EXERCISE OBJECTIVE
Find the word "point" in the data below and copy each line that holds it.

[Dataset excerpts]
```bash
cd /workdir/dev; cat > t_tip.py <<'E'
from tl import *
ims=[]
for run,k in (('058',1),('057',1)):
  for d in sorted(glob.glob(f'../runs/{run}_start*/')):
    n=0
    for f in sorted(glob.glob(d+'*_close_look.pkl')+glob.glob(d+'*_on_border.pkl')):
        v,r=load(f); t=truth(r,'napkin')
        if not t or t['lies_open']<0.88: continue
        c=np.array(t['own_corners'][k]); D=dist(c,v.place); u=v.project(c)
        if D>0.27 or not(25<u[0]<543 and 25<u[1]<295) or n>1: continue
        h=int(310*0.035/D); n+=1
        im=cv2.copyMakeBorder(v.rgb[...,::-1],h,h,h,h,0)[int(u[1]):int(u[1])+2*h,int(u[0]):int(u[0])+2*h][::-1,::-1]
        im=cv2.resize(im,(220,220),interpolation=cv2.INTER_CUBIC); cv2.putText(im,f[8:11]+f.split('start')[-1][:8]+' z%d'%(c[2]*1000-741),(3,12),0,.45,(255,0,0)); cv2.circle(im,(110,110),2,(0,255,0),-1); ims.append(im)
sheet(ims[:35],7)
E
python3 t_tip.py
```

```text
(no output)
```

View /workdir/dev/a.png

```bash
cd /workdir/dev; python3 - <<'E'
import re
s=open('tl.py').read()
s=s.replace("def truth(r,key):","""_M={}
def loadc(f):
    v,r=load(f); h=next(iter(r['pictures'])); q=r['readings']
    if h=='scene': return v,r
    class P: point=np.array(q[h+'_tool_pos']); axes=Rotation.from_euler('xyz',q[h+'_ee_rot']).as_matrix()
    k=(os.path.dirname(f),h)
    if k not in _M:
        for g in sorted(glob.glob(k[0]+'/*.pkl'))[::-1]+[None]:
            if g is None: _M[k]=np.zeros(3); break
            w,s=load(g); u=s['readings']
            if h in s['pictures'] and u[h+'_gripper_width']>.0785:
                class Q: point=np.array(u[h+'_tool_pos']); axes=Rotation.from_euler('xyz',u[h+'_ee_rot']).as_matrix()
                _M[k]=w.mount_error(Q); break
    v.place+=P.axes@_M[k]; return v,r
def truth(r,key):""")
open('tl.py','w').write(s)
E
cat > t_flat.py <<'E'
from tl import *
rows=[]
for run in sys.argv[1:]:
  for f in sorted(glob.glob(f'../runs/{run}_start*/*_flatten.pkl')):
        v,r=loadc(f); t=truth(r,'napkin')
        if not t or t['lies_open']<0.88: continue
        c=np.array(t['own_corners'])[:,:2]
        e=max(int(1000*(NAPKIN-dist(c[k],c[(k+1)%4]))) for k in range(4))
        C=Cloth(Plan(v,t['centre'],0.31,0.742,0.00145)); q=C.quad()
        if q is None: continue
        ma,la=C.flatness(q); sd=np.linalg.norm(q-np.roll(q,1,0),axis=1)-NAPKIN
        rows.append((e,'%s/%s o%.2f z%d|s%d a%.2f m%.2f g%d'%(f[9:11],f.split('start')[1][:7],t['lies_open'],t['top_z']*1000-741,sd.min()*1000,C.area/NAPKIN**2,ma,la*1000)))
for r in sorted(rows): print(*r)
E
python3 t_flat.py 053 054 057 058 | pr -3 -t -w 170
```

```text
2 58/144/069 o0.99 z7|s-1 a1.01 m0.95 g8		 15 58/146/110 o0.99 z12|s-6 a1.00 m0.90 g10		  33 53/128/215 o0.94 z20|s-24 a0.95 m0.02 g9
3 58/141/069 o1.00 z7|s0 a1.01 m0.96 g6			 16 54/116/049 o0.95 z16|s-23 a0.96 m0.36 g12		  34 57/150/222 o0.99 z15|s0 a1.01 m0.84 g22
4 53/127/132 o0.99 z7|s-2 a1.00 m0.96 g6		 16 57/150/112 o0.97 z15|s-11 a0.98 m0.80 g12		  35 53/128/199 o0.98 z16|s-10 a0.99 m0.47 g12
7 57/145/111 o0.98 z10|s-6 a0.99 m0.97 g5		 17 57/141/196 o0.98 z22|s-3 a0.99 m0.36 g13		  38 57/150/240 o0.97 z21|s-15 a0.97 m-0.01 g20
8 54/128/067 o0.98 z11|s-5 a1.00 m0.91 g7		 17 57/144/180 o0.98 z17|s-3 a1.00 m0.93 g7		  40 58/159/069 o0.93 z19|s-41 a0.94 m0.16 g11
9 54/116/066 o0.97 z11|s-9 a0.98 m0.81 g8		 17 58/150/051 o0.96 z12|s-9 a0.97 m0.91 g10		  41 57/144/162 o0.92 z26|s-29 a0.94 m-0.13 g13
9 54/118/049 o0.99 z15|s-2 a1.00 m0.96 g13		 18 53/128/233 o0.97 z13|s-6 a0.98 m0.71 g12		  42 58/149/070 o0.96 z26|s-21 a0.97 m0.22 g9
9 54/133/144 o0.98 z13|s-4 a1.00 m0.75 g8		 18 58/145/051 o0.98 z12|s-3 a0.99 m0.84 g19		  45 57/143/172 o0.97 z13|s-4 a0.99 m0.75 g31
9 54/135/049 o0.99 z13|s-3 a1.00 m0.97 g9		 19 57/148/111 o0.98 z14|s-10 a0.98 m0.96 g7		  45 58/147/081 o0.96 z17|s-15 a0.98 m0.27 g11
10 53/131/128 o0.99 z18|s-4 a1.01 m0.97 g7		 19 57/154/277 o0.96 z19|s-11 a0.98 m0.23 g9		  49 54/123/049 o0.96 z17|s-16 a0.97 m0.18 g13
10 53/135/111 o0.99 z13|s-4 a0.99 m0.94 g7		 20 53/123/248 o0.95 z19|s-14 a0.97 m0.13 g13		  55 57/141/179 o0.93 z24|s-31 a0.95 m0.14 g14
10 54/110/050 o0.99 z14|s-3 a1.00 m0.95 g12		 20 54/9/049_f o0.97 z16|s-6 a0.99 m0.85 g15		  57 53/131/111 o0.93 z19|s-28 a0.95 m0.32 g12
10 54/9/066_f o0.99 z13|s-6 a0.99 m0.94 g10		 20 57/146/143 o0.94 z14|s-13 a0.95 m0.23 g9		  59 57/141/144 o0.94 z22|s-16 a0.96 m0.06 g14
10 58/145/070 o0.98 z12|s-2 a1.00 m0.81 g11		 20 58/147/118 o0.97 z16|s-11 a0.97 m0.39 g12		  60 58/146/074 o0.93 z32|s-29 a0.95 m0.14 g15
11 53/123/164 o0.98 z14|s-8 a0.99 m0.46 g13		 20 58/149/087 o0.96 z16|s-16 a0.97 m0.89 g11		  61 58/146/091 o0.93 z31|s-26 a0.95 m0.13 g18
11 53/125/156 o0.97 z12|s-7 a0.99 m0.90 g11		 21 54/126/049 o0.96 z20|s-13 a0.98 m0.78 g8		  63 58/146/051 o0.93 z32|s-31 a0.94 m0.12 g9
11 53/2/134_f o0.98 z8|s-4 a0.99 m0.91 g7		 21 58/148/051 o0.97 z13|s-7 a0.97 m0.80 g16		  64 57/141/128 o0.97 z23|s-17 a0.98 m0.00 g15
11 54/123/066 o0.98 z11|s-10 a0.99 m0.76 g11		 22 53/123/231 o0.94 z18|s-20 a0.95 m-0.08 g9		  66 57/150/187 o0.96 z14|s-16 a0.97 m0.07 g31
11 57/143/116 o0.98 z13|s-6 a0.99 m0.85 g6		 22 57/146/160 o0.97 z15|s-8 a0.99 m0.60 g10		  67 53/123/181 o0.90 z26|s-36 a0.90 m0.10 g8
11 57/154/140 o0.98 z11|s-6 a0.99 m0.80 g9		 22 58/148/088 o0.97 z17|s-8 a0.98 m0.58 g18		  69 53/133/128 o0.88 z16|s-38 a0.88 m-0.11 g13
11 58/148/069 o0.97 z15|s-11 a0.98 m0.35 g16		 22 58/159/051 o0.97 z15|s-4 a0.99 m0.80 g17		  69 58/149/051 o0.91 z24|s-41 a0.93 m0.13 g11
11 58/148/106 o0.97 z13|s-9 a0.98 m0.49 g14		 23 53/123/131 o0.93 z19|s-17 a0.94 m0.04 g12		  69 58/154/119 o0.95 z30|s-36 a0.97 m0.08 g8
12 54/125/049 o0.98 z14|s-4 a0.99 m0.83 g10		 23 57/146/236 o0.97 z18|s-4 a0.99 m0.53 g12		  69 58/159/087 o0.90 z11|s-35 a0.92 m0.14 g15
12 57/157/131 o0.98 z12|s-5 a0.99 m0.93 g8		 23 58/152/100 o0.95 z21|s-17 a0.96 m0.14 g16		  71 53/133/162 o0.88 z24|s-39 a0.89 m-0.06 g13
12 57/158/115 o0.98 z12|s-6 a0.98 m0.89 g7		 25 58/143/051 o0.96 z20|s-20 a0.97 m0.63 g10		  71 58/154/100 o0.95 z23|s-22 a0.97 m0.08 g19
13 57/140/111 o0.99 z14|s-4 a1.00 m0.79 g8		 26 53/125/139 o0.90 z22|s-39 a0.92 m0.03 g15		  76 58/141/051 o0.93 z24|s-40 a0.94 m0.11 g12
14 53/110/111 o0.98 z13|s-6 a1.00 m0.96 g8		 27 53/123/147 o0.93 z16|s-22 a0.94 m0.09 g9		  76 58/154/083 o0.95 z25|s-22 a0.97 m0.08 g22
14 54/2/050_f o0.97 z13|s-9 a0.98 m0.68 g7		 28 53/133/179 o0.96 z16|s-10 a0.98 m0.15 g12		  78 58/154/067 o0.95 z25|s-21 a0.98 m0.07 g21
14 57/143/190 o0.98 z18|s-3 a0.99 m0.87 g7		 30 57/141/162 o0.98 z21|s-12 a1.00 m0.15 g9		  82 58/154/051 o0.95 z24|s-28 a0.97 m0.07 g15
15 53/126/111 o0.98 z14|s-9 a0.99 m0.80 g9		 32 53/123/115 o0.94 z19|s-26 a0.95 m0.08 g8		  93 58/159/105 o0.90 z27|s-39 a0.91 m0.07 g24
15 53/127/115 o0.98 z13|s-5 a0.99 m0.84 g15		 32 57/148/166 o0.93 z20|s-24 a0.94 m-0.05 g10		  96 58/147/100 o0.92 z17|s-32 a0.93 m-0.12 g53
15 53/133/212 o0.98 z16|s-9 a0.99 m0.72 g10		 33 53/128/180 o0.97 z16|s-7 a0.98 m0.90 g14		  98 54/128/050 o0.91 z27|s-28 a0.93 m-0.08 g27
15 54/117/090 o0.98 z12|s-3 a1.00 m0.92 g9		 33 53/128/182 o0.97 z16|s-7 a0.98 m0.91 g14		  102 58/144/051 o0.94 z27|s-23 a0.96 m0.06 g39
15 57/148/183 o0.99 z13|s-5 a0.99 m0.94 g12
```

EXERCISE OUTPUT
    class P: point=np.array(q[h+'_tool_pos']); axes=Rotation.from_euler('xyz',q[h+'_ee_rot']).as_matrix()
                class Q: point=np.array(u[h+'_tool_pos']); axes=Rotation.from_euler('xyz',u[h+'_ee_rot']).as_matrix()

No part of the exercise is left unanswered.